Mit einem erneuten Anlauf der GSW für den Sprung auf das Parkett ist frühestens im Herbst zu rechnen, heißt es aus Finanzkreisen. Allerdings machten am Mittwoch auch Gerüchte die Runde, dass die GSW mit ihren 50.000 Wohnungen in Berlin nun doch komplett an einen Konkurrenten verkauft wird. Die Deutsche Wohnen brachte sich auf ungewöhnliche Weise selbst ins Spiel, indem sich Vorstandschef Michael Zahn per Pressemitteilung zur Verschiebung der Börsenpläne äußerte. „Mit einer börsennotierten GSW wäre das Interesse internationaler Investoren am deutschen Wohnimmobilienmarkt gestärkt worden“, so Zahn zunächst.

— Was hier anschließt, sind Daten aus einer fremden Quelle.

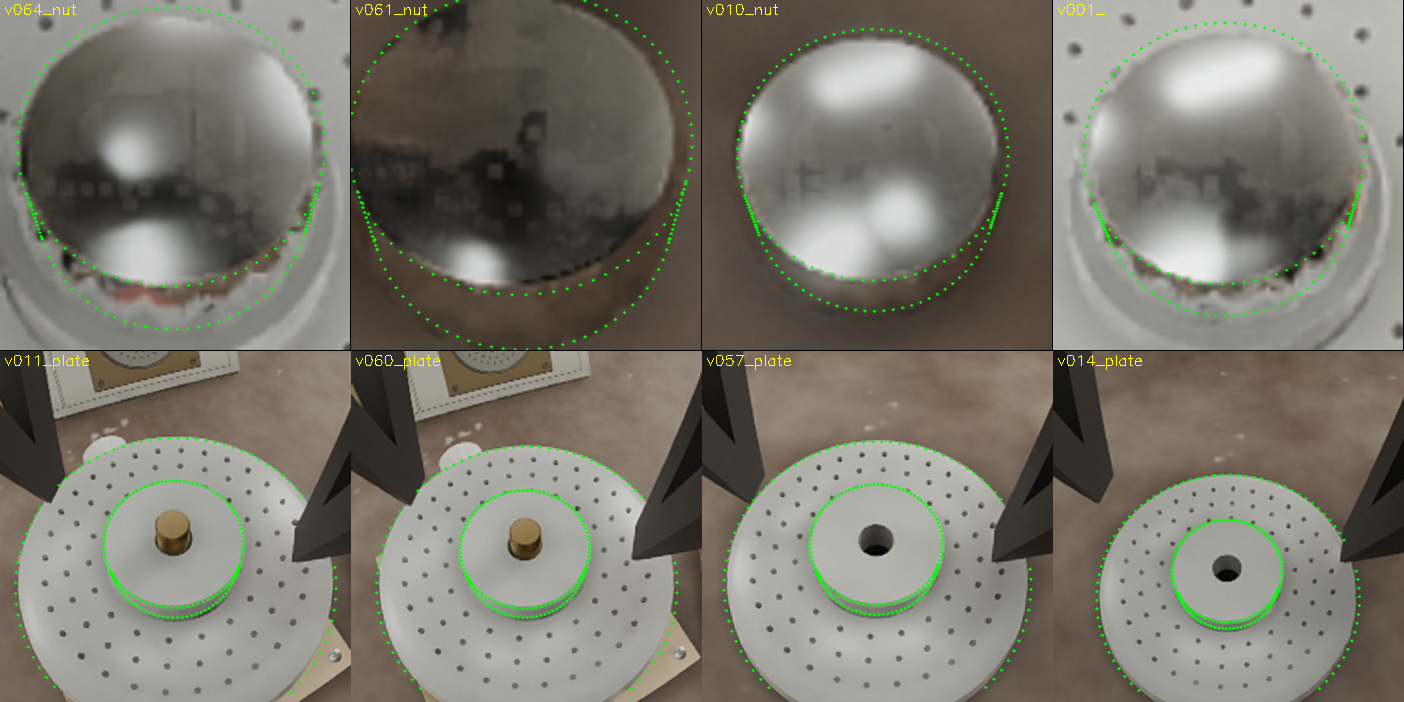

Am Ende weist er dann ausdrücklich darauf hin, dass die Deutsche Wohnen „nachhaltig, extern wachsen“ will. Eine Deutsche-Wohnen-Sprecherin wollte sich auf Nachfrage nicht konkret zu den Gerüchten äußern. Ihr Unternehmen schaue sich als starkes Wohnungsunternehmen auch das Portfolio der GSW an, doch von einem Komplettkauf sei nicht die Rede. Die Deutsche Wohnen ist die zweitgrößte börsennotierte Wohnungsgesellschaft Deutschlands. Goldman Sachs wollte die Gerüchte in keiner Weise kommentieren.

Ein Komplettverkauf zum jetzigen Zeitpunkt wäre ungewöhnlich. Die Verhandlungspositionen der bisherigen Eigentümer sind nach der Absage des Börsengangs wegen zu geringen Interesses der Anleger eher schlecht. Zudem hätte sich Goldman Sachs für einen Komplettverkauf nicht zunächst für 30 Millionen Euro die Erlaubnis des Berliner Senats einholen müssen.